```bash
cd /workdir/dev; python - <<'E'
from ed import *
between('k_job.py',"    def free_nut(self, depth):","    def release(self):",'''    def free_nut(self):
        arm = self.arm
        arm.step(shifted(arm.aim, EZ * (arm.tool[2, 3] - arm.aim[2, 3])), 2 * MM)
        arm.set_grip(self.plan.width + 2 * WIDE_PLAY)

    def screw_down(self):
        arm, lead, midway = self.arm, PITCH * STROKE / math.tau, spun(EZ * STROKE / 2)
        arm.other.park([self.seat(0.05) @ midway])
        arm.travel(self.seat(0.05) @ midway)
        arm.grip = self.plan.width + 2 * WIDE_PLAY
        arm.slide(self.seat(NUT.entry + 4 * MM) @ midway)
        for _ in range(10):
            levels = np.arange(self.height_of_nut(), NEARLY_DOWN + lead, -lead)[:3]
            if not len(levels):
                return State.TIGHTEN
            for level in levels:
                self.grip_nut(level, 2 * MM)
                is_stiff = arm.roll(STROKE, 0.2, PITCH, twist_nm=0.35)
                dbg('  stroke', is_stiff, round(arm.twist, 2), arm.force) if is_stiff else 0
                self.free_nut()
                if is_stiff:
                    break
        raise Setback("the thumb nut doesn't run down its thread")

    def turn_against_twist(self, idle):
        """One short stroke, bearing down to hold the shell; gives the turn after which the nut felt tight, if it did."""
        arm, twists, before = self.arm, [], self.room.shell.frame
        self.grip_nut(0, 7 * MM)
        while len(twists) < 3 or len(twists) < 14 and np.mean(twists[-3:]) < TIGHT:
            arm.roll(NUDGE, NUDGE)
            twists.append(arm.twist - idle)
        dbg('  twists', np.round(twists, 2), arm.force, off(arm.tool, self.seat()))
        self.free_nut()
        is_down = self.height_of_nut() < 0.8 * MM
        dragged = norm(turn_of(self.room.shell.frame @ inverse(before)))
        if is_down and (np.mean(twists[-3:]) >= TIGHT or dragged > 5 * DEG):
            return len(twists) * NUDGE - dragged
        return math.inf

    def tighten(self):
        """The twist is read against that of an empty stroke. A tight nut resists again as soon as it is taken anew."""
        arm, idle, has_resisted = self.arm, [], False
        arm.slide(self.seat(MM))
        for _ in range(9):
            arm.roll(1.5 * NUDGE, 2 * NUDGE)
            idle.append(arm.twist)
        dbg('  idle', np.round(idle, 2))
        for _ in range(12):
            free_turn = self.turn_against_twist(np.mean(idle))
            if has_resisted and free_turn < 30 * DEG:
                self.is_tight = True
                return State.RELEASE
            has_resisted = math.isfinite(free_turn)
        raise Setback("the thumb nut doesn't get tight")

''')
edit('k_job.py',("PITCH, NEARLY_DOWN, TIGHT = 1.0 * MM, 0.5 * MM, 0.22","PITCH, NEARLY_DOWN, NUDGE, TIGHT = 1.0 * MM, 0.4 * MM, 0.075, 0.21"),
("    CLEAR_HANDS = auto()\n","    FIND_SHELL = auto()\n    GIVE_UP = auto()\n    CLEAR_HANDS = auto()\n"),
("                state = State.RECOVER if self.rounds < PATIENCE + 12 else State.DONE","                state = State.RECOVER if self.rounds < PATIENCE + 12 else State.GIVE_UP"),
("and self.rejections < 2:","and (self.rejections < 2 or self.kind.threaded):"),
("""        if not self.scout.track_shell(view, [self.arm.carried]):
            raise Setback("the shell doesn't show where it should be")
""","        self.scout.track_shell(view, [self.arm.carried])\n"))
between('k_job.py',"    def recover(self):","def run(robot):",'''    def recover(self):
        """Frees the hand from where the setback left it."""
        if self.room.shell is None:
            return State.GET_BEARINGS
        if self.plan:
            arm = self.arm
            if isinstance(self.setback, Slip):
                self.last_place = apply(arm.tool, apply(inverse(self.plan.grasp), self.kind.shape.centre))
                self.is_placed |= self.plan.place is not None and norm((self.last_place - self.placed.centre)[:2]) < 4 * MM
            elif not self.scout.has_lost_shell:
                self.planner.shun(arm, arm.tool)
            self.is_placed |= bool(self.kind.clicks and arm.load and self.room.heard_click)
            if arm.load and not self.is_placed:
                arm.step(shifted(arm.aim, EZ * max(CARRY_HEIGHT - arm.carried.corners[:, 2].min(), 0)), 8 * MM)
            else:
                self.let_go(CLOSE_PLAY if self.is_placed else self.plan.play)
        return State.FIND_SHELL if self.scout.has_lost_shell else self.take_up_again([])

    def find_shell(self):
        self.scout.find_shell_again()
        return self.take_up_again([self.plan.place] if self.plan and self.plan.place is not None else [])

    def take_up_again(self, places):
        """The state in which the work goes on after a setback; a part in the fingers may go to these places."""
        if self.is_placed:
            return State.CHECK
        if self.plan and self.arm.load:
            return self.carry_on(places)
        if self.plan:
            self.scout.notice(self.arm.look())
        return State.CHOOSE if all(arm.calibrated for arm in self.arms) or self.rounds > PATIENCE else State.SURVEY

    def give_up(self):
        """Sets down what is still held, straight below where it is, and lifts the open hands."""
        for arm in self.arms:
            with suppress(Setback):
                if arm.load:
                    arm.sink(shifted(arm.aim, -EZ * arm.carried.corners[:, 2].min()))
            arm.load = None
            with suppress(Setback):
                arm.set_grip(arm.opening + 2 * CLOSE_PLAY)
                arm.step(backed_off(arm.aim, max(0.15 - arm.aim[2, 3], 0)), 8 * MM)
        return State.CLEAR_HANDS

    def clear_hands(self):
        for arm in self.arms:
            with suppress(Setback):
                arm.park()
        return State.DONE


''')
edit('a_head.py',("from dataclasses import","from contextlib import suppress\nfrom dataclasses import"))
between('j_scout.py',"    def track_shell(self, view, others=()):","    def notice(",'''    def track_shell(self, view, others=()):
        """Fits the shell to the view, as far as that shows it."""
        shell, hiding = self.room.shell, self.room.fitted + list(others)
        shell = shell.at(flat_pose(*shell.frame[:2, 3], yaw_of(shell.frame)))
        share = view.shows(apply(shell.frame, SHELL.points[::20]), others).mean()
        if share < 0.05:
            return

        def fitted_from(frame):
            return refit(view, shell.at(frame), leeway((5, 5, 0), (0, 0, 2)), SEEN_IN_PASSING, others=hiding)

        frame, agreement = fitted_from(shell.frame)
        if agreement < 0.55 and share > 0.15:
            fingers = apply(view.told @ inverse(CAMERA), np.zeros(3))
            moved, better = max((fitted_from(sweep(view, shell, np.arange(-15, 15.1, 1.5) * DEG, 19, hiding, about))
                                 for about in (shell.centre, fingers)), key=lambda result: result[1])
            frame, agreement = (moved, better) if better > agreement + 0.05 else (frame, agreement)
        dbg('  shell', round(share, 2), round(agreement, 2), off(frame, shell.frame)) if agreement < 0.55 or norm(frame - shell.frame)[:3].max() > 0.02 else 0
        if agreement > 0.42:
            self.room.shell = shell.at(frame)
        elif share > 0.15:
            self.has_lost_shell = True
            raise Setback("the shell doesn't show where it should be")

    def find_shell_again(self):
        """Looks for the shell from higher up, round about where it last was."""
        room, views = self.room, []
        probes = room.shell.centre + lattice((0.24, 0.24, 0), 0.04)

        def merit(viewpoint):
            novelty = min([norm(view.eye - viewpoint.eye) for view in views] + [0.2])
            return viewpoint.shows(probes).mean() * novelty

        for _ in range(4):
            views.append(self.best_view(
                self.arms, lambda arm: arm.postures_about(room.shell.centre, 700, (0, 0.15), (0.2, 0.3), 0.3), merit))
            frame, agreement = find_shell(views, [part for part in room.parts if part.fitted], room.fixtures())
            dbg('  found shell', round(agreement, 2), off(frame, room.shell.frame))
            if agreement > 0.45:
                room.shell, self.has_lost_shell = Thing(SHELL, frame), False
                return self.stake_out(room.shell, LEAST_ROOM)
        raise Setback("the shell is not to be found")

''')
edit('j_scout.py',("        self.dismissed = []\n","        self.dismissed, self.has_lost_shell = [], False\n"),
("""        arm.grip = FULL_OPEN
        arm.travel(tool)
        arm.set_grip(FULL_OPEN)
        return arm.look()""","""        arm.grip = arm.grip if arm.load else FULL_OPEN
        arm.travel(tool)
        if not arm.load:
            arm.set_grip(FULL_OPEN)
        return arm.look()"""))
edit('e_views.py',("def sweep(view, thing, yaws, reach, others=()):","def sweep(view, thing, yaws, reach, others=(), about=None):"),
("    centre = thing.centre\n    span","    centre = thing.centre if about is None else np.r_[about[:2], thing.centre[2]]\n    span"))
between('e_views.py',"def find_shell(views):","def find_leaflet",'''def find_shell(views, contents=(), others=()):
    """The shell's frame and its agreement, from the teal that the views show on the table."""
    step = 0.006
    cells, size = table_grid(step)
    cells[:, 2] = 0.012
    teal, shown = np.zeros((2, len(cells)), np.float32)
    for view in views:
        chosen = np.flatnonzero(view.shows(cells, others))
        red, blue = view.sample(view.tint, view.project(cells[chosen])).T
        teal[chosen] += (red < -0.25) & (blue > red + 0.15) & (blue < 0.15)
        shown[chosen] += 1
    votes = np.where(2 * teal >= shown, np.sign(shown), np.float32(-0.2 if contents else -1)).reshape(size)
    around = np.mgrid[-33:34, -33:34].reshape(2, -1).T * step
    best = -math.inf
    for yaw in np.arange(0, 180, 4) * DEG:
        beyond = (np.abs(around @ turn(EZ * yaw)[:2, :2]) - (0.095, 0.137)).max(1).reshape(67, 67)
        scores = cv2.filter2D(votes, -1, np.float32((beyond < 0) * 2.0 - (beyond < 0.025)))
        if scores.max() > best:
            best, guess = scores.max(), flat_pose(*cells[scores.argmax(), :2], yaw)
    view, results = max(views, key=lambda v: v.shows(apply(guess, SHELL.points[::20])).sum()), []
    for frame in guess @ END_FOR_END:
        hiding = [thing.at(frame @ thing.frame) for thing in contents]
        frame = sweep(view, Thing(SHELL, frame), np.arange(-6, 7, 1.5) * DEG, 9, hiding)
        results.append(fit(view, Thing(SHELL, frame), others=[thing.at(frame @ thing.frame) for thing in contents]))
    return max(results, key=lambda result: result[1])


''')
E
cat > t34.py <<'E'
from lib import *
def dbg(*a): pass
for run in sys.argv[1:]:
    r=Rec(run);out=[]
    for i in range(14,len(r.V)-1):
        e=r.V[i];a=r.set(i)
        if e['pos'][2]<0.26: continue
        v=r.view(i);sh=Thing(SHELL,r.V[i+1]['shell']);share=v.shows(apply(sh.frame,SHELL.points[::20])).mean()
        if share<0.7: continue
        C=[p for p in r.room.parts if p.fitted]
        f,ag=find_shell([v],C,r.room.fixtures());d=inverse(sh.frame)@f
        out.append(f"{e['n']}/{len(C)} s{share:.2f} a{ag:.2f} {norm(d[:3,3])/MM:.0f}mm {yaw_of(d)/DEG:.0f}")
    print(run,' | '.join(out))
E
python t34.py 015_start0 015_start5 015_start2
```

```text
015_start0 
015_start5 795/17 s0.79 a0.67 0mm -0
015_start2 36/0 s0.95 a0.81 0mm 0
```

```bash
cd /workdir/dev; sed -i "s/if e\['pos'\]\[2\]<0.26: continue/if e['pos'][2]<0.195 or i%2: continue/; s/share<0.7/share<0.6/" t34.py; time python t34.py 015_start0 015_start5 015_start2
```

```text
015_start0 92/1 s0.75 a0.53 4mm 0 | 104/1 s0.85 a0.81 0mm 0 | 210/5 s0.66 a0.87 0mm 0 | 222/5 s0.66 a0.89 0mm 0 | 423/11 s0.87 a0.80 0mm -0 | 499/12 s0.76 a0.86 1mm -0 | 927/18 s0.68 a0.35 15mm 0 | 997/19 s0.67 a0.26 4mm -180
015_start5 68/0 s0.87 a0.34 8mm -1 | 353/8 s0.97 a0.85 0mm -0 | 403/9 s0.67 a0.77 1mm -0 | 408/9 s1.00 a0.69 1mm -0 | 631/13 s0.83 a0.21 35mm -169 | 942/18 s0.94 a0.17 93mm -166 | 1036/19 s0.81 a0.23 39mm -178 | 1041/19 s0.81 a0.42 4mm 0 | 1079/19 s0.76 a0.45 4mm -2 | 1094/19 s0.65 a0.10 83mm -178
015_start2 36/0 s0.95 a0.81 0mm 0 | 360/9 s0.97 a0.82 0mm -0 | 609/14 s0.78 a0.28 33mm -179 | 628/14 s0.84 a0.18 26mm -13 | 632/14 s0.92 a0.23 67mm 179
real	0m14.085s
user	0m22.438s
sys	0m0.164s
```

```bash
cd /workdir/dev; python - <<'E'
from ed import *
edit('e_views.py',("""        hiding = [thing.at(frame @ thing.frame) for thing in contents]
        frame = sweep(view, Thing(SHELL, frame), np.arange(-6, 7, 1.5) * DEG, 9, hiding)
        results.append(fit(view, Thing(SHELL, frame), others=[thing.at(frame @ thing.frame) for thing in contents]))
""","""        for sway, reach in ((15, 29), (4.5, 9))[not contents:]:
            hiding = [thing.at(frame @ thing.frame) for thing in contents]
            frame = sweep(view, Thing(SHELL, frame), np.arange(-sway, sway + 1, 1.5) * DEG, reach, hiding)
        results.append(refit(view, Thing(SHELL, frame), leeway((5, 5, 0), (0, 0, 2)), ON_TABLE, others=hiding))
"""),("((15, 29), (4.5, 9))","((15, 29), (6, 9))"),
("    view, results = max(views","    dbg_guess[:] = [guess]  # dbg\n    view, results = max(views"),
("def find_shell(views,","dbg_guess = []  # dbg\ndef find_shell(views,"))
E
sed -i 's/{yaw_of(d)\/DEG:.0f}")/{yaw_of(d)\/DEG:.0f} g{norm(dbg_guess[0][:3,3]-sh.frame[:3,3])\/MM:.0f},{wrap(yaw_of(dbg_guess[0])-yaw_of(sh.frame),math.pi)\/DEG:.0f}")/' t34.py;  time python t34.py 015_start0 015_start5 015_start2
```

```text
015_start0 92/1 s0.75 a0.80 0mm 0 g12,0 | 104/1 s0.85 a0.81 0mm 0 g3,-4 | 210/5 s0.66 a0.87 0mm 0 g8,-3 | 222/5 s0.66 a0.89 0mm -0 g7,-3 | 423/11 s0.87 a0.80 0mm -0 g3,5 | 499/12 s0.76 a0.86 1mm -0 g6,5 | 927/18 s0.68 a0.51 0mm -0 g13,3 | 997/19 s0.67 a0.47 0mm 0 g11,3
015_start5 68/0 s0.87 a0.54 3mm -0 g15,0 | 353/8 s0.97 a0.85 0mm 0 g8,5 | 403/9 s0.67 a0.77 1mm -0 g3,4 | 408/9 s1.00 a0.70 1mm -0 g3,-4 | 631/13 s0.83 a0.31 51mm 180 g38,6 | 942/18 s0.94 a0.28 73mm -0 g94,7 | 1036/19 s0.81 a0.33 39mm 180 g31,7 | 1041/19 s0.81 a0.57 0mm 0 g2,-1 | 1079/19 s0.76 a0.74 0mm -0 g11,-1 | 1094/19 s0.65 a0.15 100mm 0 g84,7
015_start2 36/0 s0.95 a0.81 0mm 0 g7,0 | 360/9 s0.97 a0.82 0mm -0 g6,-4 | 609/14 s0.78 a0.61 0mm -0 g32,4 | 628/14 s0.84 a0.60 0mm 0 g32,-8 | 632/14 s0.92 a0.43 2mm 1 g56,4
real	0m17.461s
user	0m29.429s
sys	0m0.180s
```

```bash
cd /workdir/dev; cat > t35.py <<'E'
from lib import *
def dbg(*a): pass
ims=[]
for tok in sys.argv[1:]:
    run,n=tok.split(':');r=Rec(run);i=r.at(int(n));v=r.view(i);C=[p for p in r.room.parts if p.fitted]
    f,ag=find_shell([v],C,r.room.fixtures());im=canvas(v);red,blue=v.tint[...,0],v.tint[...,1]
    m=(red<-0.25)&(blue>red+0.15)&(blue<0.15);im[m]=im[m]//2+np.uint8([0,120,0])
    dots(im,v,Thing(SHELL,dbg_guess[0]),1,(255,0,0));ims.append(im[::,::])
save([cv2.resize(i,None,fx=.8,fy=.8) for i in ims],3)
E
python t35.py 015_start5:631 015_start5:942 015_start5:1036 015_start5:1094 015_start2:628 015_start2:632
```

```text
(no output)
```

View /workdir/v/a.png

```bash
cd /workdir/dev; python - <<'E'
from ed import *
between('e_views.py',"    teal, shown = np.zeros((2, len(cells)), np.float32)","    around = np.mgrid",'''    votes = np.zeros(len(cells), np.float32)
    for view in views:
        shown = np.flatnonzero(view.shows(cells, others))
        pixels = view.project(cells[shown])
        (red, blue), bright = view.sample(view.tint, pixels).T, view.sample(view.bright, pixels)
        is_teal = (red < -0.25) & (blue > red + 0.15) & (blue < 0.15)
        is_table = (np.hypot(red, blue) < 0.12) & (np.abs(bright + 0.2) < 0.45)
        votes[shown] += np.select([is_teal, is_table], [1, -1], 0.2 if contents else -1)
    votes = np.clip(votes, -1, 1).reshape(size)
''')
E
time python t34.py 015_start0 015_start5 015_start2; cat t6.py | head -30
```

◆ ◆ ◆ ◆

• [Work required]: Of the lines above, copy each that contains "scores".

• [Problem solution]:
        scores = cv2.filter2D(votes, -1, np.float32((beyond < 0) * 2.0 - (beyond < 0.025)))
        if scores.max() > best:
            best, guess = scores.max(), flat_pose(*cells[scores.argmax(), :2], yaw)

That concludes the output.